Institute of Functional Interfaces

Nanoporous smartPearls for dermal application – Identification of optimal silica types and a scalable production process as prerequisites for marketed products

  • chair:

    Hespeler, D. /  El Nomeiri, S. / Kaltenbach, J. /  Müller R.H. (2019)

  • place:

    Beilstein J Nanotechnol., 2019, 10, 1666-1678, doi: 10.3762/bjnano.10.162

  • Date: August 2019
  • Abstract

    smartPearls are a dermal delivery system for poorly soluble active agents, consisting of nanoporous silica particles loaded with a long-term stable, amorphous active agent in its mesopores (2-50 nm). The amorphous state of the active agent is known to increase dermal bioavailability. For use in marketed products, optimal silica types were identified from commercially available, regulatory accepted silica. In addition, a scalable production process was demonstrated. The loading of the particles was performed by applying the immersion-evaporation method.
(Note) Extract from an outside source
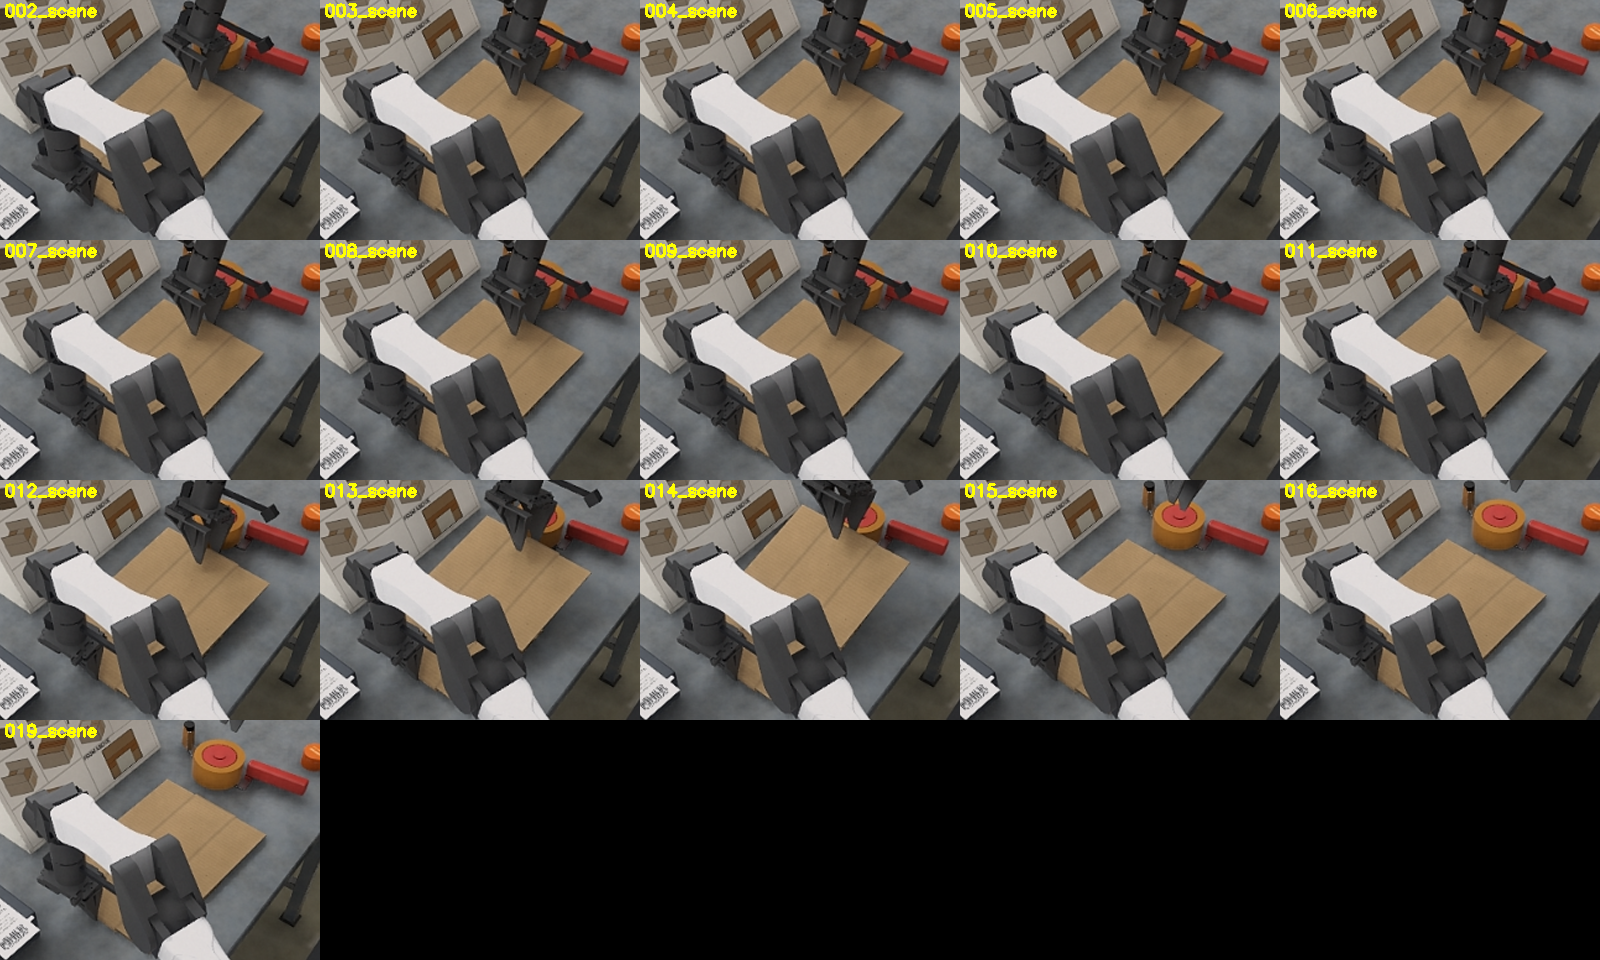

The antioxidant rutin was used as a model active agent and ethanol was applied as the solvent. Various silica particles (Syloid®, Davisil®) differing in particle size (7-50 µm), pore diameter (3-25 nm) and pore volume (0.4-1.75 mL/g) were investigated regarding their ease of processing. The evaporation from the silica-ethanol suspensions was performed in a rotary evaporator. The finest powders were obtained with larger-sized silica. The maximum loading staying amorphous was achieved between 10% and 25% (w/w), depending on the silica type. A loading mechanism was also proposed. The most suitable processing occurred with the large-sized Syloid® XDP 3050 silica with a 50 µm particle size and a pore diameter of 25 nm, resulting in 18% (w/w) maximum loading. Based on a 10% (w/w) loading and the amorphous solubility of the active agent, for a 100 kg dermal formulation, about 500 g of loaded particles were required. This corresponds to production of 5 kg of loaded smartPearls for a formulation batch size of a ton. The production of 5 kg (i.e., about 25 L of solvent removal) can be industrially realized in a commercial 50 L rotary evaporator.